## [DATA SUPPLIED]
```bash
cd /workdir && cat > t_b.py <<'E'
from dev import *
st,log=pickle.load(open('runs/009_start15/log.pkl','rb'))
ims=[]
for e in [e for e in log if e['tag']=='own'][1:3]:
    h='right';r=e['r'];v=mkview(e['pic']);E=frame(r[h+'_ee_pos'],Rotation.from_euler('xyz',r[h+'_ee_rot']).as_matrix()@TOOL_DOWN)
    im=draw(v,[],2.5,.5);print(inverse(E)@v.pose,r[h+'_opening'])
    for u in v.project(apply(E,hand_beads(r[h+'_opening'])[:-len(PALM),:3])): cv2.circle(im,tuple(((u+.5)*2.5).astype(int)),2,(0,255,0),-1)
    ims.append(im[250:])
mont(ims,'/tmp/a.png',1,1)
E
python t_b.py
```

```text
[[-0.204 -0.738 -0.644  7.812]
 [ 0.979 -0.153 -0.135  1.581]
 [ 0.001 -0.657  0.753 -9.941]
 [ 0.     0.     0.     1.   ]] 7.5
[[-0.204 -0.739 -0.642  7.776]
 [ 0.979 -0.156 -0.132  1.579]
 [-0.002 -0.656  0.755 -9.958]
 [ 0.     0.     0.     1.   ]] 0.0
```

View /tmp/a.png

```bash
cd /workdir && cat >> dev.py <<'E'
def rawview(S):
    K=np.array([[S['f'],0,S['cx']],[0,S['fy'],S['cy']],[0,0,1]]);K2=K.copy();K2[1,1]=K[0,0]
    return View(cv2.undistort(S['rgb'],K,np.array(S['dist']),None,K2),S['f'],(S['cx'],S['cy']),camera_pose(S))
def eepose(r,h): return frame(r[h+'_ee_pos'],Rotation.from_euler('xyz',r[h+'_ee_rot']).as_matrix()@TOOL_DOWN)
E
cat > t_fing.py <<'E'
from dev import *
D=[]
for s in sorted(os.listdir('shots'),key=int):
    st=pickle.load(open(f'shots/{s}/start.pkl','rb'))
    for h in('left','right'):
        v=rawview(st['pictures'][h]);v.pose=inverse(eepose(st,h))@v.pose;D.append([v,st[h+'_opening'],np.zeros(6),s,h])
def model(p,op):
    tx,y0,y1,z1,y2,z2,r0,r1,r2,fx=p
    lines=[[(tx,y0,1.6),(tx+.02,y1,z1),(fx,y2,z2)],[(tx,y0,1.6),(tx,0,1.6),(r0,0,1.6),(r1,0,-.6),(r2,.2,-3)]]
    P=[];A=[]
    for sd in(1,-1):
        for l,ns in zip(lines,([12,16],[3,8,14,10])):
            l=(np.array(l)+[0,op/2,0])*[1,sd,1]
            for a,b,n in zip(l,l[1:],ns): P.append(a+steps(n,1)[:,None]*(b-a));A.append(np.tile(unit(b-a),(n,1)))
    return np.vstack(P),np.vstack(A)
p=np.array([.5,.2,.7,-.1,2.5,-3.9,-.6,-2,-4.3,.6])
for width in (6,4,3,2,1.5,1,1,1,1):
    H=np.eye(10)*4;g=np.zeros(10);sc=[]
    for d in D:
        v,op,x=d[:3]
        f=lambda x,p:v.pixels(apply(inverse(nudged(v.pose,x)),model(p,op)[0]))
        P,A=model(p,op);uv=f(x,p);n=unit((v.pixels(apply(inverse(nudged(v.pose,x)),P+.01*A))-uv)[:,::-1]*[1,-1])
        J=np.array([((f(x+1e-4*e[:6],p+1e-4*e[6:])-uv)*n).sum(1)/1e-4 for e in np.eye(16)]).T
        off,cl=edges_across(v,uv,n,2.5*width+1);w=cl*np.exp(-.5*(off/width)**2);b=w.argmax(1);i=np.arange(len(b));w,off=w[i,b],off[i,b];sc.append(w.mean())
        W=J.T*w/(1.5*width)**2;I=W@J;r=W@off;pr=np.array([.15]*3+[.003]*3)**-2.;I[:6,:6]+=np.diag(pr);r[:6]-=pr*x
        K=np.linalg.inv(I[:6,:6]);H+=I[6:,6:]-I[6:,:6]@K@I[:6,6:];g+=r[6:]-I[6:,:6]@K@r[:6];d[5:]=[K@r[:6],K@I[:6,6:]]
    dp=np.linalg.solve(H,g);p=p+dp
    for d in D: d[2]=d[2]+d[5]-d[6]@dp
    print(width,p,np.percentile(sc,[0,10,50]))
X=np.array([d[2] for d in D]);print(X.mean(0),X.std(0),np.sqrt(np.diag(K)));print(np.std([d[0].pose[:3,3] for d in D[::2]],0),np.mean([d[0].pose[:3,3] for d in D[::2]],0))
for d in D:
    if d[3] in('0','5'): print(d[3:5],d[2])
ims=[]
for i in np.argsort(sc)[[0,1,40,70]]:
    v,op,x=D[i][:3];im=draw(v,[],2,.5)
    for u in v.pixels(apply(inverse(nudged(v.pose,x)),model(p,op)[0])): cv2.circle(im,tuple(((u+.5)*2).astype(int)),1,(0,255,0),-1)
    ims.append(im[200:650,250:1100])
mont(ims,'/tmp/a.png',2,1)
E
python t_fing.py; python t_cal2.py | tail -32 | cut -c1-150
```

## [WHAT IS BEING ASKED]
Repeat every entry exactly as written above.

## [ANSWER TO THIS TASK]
```bash
cd /workdir && cat > t_b.py <<'E'
from dev import *
st,log=pickle.load(open('runs/009_start15/log.pkl','rb'))
ims=[]
for e in [e for e in log if e['tag']=='own'][1:3]:
    h='right';r=e['r'];v=mkview(e['pic']);E=frame(r[h+'_ee_pos'],Rotation.from_euler('xyz',r[h+'_ee_rot']).as_matrix()@TOOL_DOWN)
    im=draw(v,[],2.5,.5);print(inverse(E)@v.pose,r[h+'_opening'])
    for u in v.project(apply(E,hand_beads(r[h+'_opening'])[:-len(PALM),:3])): cv2.circle(im,tuple(((u+.5)*2.5).astype(int)),2,(0,255,0),-1)
    ims.append(im[250:])
mont(ims,'/tmp/a.png',1,1)
E
python t_b.py
```

```text
[[-0.204 -0.738 -0.644  7.812]
 [ 0.979 -0.153 -0.135  1.581]
 [ 0.001 -0.657  0.753 -9.941]
 [ 0.     0.     0.     1.   ]] 7.5
[[-0.204 -0.739 -0.642  7.776]
 [ 0.979 -0.156 -0.132  1.579]
 [-0.002 -0.656  0.755 -9.958]
 [ 0.     0.     0.     1.   ]] 0.0
```

View /tmp/a.png

```bash
cd /workdir && cat >> dev.py <<'E'
def rawview(S):
    K=np.array([[S['f'],0,S['cx']],[0,S['fy'],S['cy']],[0,0,1]]);K2=K.copy();K2[1,1]=K[0,0]
    return View(cv2.undistort(S['rgb'],K,np.array(S['dist']),None,K2),S['f'],(S['cx'],S['cy']),camera_pose(S))
def eepose(r,h): return frame(r[h+'_ee_pos'],Rotation.from_euler('xyz',r[h+'_ee_rot']).as_matrix()@TOOL_DOWN)
E
cat > t_fing.py <<'E'
from dev import *
D=[]
for s in sorted(os.listdir('shots'),key=int):
    st=pickle.load(open(f'shots/{s}/start.pkl','rb'))
    for h in('left','right'):
        v=rawview(st['pictures'][h]);v.pose=inverse(eepose(st,h))@v.pose;D.append([v,st[h+'_opening'],np.zeros(6),s,h])
def model(p,op):
    tx,y0,y1,z1,y2,z2,r0,r1,r2,fx=p
    lines=[[(tx,y0,1.6),(tx+.02,y1,z1),(fx,y2,z2)],[(tx,y0,1.6),(tx,0,1.6),(r0,0,1.6),(r1,0,-.6),(r2,.2,-3)]]
    P=[];A=[]
    for sd in(1,-1):
        for l,ns in zip(lines,([12,16],[3,8,14,10])):
            l=(np.array(l)+[0,op/2,0])*[1,sd,1]
            for a,b,n in zip(l,l[1:],ns): P.append(a+steps(n,1)[:,None]*(b-a));A.append(np.tile(unit(b-a),(n,1)))
    return np.vstack(P),np.vstack(A)
p=np.array([.5,.2,.7,-.1,2.5,-3.9,-.6,-2,-4.3,.6])
for width in (6,4,3,2,1.5,1,1,1,1):
    H=np.eye(10)*4;g=np.zeros(10);sc=[]
    for d in D:
        v,op,x=d[:3]
        f=lambda x,p:v.pixels(apply(inverse(nudged(v.pose,x)),model(p,op)[0]))
        P,A=model(p,op);uv=f(x,p);n=unit((v.pixels(apply(inverse(nudged(v.pose,x)),P+.01*A))-uv)[:,::-1]*[1,-1])
        J=np.array([((f(x+1e-4*e[:6],p+1e-4*e[6:])-uv)*n).sum(1)/1e-4 for e in np.eye(16)]).T
        off,cl=edges_across(v,uv,n,2.5*width+1);w=cl*np.exp(-.5*(off/width)**2);b=w.argmax(1);i=np.arange(len(b));w,off=w[i,b],off[i,b];sc.append(w.mean())
        W=J.T*w/(1.5*width)**2;I=W@J;r=W@off;pr=np.array([.15]*3+[.003]*3)**-2.;I[:6,:6]+=np.diag(pr);r[:6]-=pr*x
        K=np.linalg.inv(I[:6,:6]);H+=I[6:,6:]-I[6:,:6]@K@I[:6,6:];g+=r[6:]-I[6:,:6]@K@r[:6];d[5:]=[K@r[:6],K@I[:6,6:]]
    dp=np.linalg.solve(H,g);p=p+dp
    for d in D: d[2]=d[2]+d[5]-d[6]@dp
    print(width,p,np.percentile(sc,[0,10,50]))
X=np.array([d[2] for d in D]);print(X.mean(0),X.std(0),np.sqrt(np.diag(K)));print(np.std([d[0].pose[:3,3] for d in D[::2]],0),np.mean([d[0].pose[:3,3] for d in D[::2]],0))
for d in D:
    if d[3] in('0','5'): print(d[3:5],d[2])
ims=[]
for i in np.argsort(sc)[[0,1,40,70]]:
    v,op,x=D[i][:3];im=draw(v,[],2,.5)
    for u in v.pixels(apply(inverse(nudged(v.pose,x)),model(p,op)[0])): cv2.circle(im,tuple(((u+.5)*2).astype(int)),1,(0,255,0),-1)
    ims.append(im[200:650,250:1100])
mont(ims,'/tmp/a.png',2,1)
E
python t_fing.py; python t_cal2.py | tail -32 | cut -c1-150
```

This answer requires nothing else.